CDO Version.2019: Seven Keys To Defining The Job

CDO's

The Chief Data Officer is on the rise. A remarkable number of companies have made this high-profile addition to the C-suite over the past year, confirming the urgency of data-driven decision making at the highest levels of the enterprise. However, just as the title proliferates, it is at risk of being misunderstood. To be successful, “it’s about being the centre of gravity and not control,” suggests Gartner’s chief data officer survey.

Evidence of this comes from an excellent new report from NewVantage. Its annual Big Data and AI Executive Survey, released in late January, shows that Chief Data Officers are in place at 67.9% of the companies surveyed. But here’s the kicker: NewVantage, along with analytics guru Tom Davenport, say, that the role remains ill-defined with the consequence that CDO’s may be ill-equipped to address the challenges.

38.2% of firms want an external change agent while 32.4% want a company insider; 48.1% see the CDO as having primary responsibility for data while 28.4% see no single point of accountability; 17.5% of executives view the CDO role as interim or unnecessary.

We predict these numbers will change as the definition of the CDO role evolves and solidifies.. But the current data is concerning. It is reminiscent of issues that surrounded the chief marketing officer post when it emerged around 2010 as a vague title with vague responsibilities, with a high-churn rate. Now, it has produced dramatic improvement. No one would tell Bank of America CMO Meredith Verdone that her job is vague. No one would tell CVS CMO Norman de Greve that his role is interim. The CDO role doesn’t have the luxury of time to evolve, because data moves faster than marketing trends. The CDO, if it assigned business value rather than job description cred, will be a center of influence and action.

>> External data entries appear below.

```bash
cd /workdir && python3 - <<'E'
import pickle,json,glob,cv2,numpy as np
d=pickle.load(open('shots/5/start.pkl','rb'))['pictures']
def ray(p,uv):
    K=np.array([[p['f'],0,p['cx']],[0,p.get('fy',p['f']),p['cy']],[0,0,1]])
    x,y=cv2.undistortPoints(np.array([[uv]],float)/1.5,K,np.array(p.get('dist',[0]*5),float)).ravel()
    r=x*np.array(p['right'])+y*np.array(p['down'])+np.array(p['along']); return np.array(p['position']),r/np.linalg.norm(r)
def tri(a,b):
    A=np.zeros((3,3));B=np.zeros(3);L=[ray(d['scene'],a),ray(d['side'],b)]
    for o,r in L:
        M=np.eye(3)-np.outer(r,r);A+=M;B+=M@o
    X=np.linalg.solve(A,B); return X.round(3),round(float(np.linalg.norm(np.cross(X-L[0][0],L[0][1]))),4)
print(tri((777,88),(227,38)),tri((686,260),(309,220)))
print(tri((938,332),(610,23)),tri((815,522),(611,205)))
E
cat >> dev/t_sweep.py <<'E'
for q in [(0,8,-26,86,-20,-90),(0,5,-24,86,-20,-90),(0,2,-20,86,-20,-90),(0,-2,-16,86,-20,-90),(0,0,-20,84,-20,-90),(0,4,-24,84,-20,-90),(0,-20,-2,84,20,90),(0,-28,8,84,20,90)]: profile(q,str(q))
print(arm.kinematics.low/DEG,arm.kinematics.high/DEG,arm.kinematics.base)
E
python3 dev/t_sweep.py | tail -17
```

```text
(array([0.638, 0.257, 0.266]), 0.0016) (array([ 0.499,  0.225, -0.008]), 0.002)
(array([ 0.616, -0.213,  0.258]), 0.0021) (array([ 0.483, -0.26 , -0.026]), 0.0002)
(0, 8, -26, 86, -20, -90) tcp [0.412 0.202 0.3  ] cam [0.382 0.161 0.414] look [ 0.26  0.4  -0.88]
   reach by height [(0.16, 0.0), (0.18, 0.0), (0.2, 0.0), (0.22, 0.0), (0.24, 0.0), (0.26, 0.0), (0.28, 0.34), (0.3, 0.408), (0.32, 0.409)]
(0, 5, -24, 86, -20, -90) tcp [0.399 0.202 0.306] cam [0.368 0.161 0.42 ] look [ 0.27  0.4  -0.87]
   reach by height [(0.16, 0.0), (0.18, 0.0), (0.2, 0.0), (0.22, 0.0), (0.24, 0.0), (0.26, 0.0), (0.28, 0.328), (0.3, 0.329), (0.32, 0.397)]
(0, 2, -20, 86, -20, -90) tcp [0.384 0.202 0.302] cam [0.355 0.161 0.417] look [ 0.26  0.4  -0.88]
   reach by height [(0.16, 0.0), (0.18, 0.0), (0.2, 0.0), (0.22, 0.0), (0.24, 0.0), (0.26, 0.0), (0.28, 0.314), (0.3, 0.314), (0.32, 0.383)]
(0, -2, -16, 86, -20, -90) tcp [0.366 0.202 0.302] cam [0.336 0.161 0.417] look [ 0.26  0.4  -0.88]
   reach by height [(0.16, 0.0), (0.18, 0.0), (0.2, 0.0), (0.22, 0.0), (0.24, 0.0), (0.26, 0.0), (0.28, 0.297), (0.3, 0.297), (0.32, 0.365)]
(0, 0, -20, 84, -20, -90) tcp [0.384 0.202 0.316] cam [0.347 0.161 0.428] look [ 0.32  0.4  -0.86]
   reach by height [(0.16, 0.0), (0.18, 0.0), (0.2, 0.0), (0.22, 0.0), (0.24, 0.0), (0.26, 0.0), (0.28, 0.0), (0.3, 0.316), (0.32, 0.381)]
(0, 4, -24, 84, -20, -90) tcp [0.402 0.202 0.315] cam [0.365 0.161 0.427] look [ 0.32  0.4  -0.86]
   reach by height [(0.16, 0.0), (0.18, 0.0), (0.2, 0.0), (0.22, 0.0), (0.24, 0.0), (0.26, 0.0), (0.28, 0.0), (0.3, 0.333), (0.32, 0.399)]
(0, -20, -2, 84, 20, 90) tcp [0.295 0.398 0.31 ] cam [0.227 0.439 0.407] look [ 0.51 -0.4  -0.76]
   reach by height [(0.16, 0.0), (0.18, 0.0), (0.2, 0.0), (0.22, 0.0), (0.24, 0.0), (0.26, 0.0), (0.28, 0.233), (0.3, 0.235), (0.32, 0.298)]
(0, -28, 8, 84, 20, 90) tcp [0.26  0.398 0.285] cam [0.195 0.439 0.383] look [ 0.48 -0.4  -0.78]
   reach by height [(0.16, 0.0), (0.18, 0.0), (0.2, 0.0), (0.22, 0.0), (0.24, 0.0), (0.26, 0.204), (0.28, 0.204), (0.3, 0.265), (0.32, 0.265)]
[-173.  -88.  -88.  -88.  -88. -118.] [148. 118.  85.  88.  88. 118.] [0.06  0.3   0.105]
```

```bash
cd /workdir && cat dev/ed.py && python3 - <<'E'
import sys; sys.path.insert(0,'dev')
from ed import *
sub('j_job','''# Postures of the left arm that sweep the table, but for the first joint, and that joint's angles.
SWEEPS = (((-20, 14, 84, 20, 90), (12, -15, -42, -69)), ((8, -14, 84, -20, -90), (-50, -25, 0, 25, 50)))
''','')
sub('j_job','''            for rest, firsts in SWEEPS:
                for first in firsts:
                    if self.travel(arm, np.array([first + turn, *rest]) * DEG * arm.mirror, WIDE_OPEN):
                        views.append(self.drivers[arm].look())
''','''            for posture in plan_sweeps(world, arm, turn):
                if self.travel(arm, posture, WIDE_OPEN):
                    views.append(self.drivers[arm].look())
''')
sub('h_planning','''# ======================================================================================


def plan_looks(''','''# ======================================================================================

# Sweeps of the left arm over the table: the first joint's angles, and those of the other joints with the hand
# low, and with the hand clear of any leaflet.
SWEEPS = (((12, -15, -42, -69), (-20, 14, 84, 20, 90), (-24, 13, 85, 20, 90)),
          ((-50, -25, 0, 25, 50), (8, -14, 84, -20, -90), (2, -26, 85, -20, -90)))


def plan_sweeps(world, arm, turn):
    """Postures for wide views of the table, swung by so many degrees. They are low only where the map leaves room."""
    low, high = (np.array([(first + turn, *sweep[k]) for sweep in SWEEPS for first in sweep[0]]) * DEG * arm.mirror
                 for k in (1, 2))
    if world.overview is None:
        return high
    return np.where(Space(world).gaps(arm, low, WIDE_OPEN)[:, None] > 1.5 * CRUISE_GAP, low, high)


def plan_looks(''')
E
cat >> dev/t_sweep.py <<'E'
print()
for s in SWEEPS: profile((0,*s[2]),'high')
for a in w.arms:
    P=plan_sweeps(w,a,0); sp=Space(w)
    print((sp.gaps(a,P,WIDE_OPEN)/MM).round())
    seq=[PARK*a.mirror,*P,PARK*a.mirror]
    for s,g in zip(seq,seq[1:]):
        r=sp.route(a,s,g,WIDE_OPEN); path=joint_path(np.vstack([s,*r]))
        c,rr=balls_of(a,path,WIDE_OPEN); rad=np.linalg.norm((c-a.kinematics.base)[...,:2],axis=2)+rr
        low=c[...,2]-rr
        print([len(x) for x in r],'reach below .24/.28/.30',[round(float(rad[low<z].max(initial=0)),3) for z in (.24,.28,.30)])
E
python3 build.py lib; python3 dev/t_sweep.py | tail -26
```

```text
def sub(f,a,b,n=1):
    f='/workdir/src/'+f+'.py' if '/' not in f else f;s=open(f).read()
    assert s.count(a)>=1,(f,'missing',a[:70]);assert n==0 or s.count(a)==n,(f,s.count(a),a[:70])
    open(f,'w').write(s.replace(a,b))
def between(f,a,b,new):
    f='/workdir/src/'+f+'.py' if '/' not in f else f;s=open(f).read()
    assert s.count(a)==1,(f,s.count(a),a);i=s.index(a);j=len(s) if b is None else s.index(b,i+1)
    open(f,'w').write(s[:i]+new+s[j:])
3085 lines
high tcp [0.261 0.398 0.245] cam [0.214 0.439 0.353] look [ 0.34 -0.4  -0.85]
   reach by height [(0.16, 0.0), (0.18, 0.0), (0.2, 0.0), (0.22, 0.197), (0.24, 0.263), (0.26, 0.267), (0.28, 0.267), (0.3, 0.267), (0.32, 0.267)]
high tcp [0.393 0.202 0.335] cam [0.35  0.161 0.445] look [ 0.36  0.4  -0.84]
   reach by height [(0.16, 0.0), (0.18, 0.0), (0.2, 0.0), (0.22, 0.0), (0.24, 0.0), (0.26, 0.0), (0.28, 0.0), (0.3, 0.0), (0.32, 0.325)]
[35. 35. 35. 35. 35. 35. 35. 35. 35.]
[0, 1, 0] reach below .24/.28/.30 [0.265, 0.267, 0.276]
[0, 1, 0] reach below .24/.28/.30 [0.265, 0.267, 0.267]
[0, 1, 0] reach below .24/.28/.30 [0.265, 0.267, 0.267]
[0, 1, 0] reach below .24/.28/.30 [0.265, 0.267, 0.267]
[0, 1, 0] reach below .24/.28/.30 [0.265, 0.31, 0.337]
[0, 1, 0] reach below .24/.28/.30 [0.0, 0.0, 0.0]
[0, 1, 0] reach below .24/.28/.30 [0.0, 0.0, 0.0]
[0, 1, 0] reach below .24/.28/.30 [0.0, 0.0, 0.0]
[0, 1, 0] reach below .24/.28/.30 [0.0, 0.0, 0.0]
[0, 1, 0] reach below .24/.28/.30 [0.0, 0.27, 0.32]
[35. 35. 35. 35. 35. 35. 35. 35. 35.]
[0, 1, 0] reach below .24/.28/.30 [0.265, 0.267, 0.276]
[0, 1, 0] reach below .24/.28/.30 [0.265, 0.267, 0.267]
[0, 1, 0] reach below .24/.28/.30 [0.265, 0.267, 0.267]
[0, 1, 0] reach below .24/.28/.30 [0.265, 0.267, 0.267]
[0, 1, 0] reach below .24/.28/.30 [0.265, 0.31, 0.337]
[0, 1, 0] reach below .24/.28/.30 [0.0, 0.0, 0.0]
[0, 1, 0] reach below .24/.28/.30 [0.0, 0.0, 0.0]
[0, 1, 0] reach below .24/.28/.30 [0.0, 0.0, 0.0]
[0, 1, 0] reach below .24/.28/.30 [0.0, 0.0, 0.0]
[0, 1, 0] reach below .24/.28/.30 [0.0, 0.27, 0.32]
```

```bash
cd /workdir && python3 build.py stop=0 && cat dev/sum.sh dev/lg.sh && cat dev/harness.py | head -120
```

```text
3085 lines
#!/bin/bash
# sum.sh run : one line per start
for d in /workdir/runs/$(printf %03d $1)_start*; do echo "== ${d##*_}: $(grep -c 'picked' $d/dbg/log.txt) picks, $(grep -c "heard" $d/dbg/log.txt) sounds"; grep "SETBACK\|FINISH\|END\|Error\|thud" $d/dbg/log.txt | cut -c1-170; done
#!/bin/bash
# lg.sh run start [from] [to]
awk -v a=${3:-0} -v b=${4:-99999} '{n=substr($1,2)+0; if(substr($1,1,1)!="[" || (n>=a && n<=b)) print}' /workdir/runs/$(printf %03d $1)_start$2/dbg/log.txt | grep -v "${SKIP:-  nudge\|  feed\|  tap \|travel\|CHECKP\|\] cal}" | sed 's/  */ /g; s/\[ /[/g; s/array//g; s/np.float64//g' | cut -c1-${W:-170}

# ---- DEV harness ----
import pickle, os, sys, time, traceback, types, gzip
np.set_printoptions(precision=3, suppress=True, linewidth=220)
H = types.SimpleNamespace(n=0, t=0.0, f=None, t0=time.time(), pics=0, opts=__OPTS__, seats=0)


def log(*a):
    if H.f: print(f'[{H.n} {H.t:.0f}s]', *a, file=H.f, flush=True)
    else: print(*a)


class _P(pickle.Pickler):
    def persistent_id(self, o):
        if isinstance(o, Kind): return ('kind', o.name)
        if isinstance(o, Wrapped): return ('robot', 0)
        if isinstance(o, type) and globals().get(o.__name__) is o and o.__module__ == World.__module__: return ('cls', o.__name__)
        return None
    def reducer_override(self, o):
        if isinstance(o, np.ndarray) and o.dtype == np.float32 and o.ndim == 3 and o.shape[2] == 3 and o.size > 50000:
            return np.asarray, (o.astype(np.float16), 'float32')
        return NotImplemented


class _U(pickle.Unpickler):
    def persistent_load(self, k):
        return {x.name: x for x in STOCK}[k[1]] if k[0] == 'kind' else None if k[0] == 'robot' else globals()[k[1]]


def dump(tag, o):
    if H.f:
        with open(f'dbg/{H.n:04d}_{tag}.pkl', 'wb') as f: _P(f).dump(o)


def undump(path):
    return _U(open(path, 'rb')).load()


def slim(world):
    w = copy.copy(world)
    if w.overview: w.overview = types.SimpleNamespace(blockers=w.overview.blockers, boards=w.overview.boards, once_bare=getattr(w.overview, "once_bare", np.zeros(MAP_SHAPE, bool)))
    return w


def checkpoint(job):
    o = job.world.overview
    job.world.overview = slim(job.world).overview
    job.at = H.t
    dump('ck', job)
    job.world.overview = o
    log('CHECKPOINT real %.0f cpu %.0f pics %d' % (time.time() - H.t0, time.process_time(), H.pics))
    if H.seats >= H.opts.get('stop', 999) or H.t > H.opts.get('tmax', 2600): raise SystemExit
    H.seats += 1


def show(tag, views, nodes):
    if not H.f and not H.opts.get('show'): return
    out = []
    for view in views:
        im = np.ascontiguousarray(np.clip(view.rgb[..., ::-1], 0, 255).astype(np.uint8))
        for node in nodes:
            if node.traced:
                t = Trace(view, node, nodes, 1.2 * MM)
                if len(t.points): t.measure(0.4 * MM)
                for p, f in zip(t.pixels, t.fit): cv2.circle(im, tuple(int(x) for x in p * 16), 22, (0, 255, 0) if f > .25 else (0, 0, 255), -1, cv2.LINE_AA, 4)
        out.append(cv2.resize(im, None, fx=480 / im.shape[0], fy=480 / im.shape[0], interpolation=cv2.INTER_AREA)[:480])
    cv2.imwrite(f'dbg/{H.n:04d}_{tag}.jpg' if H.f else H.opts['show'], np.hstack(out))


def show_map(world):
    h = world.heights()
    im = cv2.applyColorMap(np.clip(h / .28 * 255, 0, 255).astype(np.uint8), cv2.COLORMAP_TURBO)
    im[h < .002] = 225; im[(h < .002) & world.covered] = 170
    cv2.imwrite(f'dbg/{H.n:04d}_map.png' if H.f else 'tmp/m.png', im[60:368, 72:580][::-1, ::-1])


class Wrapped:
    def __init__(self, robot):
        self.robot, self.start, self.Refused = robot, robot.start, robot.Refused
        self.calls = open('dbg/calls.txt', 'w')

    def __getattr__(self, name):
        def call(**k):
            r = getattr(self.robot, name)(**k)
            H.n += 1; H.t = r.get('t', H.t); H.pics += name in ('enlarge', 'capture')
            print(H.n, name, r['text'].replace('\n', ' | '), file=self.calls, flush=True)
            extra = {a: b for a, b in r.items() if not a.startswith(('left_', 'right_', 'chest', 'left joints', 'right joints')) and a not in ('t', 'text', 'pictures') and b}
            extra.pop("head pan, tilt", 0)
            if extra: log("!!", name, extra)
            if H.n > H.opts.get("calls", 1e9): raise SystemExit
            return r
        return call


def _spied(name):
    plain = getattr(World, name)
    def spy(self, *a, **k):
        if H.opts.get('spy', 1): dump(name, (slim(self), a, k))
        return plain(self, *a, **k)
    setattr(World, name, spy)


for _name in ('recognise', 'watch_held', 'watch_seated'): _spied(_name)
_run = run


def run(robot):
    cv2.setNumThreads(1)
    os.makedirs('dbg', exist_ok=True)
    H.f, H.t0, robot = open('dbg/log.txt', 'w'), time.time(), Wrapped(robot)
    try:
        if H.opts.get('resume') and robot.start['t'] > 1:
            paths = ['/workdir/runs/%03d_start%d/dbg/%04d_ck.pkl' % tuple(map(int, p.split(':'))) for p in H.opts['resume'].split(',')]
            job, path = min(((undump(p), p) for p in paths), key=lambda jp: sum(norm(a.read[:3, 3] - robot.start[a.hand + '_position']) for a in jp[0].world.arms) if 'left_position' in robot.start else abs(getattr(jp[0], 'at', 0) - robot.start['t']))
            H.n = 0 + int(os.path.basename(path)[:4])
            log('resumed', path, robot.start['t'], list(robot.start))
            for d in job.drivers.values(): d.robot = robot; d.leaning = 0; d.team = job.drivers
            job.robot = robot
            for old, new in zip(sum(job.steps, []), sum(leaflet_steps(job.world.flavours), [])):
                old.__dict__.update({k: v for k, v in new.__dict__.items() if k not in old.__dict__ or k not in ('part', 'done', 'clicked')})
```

As the CDO role finds its footing, here are the seven keys to focus the job and its integration into the C-suite:

  1. Make the CDO mission simple and clear: Here’s one we like: protect and deploy data assets. It clarifies the necessary priorities of compliance and security and sets the stage for using data analytics as an active strategy.
  2. Assign business value: Allowing a CDO to navigate internal structures and politics can cost the enterprise valuable time, competitive execution and revenue. CDOs are arriving at a critical time. The business value assigned to the CDO should be no less than revenue gained through data analytics and usage and the ability to make those analytics actionable. The CDO is responsible for growth in data usage in a similar way that a CMO is responsible for growth in brand awareness.
  3. Set an urgent tone: AI is unfolding rapidly; cloud computing is dominating and the entire data architecture needs an upgrade to support these trends. The CDO can add value immediately by managing the cloud transformation to go beyond the current hybrid cloud environment and by unifying the data that lives in disparate sources. Cloud computing and its future are the most important point of focus for the CDO. But without agility, security and an analytics fabric, nothing else will work. The cloud won’t deliver results. AI will not deliver new data scale and data analytics won’t work. So while AI gets the press and the attention, cloud transformation should be the immediate priority.
  4. Educate: C-level execs need to raise their game in their knowledge of the complexities involved in data technology, aggregation and operational analysis. Generally, the CEO or CMO knows a lot about data security. They’re not as savvy about data deployment. Do they know where their data is? They need to find out. That’s why that C-level data officer is at the exec comm meeting. CDOs have the answers.
  5. View data as a shared asset: The CDO can push an enterprise toward transparency. Rather than allow departmental data silos to persist, the CDO can help transform those silos into a 360-degree view of all customer and operational insights. Next step: Correlate valuable data signals from all business functions, including areas like manufacturing and logistics.
  6. Unify and Virtualize Data: After making data a shared asset, it can be unified. Intelligent data virtualization allows business users to access and analyze data using the BI tools of their choice. Companies that virtualize their data provide a single interface to get consistent answers to their queries, accelerated query response time and reduced query costs.
  7. Prioritize Agility: Every time data is moved, it impacts cost, accuracy and time. By eliminating the need for additional data movement by implementing scalable processing of massive data sets, organizations can significantly reduce the costs of moving data, increase data “freshness” and optimize overall data agility.

The Chief Data Officer represents an opportunity to define the priorities and pain points for a company’s second most important asset: Data. Customers are the most important asset. We would argue that data, and the CDO, will drive customer value and revenue growth.